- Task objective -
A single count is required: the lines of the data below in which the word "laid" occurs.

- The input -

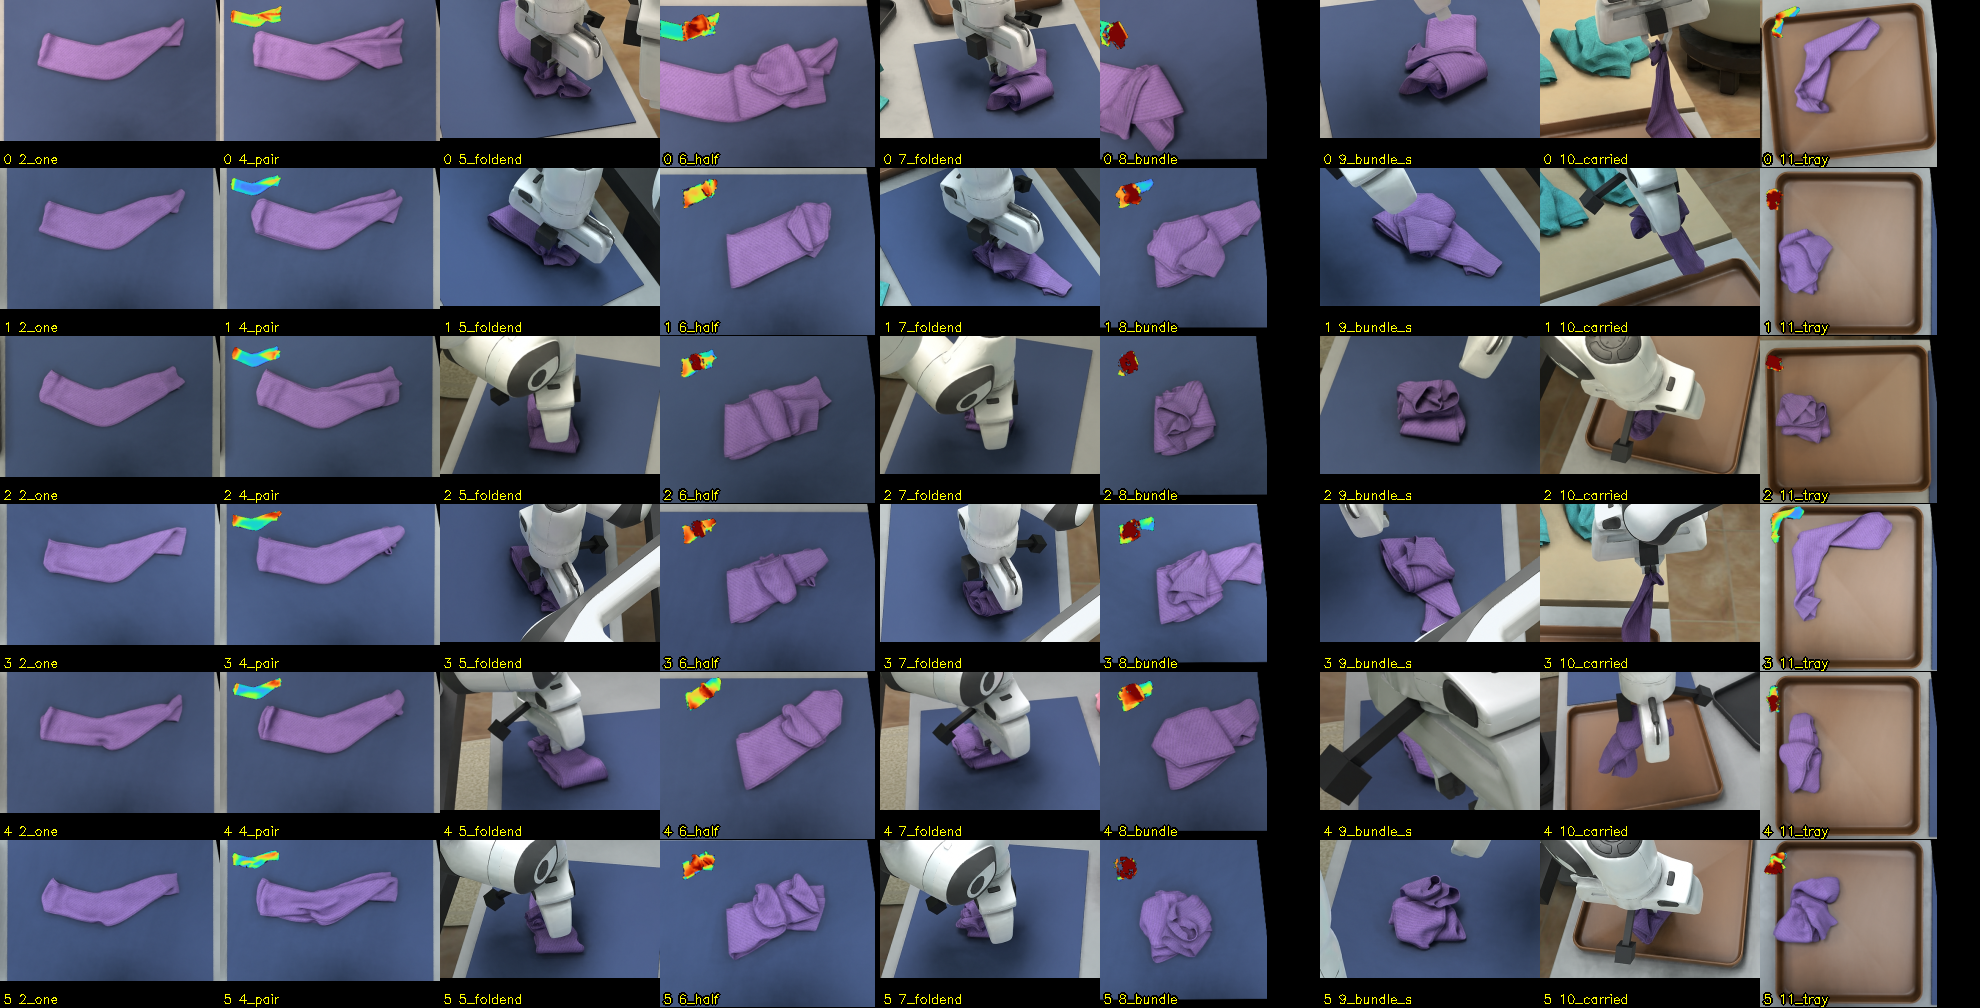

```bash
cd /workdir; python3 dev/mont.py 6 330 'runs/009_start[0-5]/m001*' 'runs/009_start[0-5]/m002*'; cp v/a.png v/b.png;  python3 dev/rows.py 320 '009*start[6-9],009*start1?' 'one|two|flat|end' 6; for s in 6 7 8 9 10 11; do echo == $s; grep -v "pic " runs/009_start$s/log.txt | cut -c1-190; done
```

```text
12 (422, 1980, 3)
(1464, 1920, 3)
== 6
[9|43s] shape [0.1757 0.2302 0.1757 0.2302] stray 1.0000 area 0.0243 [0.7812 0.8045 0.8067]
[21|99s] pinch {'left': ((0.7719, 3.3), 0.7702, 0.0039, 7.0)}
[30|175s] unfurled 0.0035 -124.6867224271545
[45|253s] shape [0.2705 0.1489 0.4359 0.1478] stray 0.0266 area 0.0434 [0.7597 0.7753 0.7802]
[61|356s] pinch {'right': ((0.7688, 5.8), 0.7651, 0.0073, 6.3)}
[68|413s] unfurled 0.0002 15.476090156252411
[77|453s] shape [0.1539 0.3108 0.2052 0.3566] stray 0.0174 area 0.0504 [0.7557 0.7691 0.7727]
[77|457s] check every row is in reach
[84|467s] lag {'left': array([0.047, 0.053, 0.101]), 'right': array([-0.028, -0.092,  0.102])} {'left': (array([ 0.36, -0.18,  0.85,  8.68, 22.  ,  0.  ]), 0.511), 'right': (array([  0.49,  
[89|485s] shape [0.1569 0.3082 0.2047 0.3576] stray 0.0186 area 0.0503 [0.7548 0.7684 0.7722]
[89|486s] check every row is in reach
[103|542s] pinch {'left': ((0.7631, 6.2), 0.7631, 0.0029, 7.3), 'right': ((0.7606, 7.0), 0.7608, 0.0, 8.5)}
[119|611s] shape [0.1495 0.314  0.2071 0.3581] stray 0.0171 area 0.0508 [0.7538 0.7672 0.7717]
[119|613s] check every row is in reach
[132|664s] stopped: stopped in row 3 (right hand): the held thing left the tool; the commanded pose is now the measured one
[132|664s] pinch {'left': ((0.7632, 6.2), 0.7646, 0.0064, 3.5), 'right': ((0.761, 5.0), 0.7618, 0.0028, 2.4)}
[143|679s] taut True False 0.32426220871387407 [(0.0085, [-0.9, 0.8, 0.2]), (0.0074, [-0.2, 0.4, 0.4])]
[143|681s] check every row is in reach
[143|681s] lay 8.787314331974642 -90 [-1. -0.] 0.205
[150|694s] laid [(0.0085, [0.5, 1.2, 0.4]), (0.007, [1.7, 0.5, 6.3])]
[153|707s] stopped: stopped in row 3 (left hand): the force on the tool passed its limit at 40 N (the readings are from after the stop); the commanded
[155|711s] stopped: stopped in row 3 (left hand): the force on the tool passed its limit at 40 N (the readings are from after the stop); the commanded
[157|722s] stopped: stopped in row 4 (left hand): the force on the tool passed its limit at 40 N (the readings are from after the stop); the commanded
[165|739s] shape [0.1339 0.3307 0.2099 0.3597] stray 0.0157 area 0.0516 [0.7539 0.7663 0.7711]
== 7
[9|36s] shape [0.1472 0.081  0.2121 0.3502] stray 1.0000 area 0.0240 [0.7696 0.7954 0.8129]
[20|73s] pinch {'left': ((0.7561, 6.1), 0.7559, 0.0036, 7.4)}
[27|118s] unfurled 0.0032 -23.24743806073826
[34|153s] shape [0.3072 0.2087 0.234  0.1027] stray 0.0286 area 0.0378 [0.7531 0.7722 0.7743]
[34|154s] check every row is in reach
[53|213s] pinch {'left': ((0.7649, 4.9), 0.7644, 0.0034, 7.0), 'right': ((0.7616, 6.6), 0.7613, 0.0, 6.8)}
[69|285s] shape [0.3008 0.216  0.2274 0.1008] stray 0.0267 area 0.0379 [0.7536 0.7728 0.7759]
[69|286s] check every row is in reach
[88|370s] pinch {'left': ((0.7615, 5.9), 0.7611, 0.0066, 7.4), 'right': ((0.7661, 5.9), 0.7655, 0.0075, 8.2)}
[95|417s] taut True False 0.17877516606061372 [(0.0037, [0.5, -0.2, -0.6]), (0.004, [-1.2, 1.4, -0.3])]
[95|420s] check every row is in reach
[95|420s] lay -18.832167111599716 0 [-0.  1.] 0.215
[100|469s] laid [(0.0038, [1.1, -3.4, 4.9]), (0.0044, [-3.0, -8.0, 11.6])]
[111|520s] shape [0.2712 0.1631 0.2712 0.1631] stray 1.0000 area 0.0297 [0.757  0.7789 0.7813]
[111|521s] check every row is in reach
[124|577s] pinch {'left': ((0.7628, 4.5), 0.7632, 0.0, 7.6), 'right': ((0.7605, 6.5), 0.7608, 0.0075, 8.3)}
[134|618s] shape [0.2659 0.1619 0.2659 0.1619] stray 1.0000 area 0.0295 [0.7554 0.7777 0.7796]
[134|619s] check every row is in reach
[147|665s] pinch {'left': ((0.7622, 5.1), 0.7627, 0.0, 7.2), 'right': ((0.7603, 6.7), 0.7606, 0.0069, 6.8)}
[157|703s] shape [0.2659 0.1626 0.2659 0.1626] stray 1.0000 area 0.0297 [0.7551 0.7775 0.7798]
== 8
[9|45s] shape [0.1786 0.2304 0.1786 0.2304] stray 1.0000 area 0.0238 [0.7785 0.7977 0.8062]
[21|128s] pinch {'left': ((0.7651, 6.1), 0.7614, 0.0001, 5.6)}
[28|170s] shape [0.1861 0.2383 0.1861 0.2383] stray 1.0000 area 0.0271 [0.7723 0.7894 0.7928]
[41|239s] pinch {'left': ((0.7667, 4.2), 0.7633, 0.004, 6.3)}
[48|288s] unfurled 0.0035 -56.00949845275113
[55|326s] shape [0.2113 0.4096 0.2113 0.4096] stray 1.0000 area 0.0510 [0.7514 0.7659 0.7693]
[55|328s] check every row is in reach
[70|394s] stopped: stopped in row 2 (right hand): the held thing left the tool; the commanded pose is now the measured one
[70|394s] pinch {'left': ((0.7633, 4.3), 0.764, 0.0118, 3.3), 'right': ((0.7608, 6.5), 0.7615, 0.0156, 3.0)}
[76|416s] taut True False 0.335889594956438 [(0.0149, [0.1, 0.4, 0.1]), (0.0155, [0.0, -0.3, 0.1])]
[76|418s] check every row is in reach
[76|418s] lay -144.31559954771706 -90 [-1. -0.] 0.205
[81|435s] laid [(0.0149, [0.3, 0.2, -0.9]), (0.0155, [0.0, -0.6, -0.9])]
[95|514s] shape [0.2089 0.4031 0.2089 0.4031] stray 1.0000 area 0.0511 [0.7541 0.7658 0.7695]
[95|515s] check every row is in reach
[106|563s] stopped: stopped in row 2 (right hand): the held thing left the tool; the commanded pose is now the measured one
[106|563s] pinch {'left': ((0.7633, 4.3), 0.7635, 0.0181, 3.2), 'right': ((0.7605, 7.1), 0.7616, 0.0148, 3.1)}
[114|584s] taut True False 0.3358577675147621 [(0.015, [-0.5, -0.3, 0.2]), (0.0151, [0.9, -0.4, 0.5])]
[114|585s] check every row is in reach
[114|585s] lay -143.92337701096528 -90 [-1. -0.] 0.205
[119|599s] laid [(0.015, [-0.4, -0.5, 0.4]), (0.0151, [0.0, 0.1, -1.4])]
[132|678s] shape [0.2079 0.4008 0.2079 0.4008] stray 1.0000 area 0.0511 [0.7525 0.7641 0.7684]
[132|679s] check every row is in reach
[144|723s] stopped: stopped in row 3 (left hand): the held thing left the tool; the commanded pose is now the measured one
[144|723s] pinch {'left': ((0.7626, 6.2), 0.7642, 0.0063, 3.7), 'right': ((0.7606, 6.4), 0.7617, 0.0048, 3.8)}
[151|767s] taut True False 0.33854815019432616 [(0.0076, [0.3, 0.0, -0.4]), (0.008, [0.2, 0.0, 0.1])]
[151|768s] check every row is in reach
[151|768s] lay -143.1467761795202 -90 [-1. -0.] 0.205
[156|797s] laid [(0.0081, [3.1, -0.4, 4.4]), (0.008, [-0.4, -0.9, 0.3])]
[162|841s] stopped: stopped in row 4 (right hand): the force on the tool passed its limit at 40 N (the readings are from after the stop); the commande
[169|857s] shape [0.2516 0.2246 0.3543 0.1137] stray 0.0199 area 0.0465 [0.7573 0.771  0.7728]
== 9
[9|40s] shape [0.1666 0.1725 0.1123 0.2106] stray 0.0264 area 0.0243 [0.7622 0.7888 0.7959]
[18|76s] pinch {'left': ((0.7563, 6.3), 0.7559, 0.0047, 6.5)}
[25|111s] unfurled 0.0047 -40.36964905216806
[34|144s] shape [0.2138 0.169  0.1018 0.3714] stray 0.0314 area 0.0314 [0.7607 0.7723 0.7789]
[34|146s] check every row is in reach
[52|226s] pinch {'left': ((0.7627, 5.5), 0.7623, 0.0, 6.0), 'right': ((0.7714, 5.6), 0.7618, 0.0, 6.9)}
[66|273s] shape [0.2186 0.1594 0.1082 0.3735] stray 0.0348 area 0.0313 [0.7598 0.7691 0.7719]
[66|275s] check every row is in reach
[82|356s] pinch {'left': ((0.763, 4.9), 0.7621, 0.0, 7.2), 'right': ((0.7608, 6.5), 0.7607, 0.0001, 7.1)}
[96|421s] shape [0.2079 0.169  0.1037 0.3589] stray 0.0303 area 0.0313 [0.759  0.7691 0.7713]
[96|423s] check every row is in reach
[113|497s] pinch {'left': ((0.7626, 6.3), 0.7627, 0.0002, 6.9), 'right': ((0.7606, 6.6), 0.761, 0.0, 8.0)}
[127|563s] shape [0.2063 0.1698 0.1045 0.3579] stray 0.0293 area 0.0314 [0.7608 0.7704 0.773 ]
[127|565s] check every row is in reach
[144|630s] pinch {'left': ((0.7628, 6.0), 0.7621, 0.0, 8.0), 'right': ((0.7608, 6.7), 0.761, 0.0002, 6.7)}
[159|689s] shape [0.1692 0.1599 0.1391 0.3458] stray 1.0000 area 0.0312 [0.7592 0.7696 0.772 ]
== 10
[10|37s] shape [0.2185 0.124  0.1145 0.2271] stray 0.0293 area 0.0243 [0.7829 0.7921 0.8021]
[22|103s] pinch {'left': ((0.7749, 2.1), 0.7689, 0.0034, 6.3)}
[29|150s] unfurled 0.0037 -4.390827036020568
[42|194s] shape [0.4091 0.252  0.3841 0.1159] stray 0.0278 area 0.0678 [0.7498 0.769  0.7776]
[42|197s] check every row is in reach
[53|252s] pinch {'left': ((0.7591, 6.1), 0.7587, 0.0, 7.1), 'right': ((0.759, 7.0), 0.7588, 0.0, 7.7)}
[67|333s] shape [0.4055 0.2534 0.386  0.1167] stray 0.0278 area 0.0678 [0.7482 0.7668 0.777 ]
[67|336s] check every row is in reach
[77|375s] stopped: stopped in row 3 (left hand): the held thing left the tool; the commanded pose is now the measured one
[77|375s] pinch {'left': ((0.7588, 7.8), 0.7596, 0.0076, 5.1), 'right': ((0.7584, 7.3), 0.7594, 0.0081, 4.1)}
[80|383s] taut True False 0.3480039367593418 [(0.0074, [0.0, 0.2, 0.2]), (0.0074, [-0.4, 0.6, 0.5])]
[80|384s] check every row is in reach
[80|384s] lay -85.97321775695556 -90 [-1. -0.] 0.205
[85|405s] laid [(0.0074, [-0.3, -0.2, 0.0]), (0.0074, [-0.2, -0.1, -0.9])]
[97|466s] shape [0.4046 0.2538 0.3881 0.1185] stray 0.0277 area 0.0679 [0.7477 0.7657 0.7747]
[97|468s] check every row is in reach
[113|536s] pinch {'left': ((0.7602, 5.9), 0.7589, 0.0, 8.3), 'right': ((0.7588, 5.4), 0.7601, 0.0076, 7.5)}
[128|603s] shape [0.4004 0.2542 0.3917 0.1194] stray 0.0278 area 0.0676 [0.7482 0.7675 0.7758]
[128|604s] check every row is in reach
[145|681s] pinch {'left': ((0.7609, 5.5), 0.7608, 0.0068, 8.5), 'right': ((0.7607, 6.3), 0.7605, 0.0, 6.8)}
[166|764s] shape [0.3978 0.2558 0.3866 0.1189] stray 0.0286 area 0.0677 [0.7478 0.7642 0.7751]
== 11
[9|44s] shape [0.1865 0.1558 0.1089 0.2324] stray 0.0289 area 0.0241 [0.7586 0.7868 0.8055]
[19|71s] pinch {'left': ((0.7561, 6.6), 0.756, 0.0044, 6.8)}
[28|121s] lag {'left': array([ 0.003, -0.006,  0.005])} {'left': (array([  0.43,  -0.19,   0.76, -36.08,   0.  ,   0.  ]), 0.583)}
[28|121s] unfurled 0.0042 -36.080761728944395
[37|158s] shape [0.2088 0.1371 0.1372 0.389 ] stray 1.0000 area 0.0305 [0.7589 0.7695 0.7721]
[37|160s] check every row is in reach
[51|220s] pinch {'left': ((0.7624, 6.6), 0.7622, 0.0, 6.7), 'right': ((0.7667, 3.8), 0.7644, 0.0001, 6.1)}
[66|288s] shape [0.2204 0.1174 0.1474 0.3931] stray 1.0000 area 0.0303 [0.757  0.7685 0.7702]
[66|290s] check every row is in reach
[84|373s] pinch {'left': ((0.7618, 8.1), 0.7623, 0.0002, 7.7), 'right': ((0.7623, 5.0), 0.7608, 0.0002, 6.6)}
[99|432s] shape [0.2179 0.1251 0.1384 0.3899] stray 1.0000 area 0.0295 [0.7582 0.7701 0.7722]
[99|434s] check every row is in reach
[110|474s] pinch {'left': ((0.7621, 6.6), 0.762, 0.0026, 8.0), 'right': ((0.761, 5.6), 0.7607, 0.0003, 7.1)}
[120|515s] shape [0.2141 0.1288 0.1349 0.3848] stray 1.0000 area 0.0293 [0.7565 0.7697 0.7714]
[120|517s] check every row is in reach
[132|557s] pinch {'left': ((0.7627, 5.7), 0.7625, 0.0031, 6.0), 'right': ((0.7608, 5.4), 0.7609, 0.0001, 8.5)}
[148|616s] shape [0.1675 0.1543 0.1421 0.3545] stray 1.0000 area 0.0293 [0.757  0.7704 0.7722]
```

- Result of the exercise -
6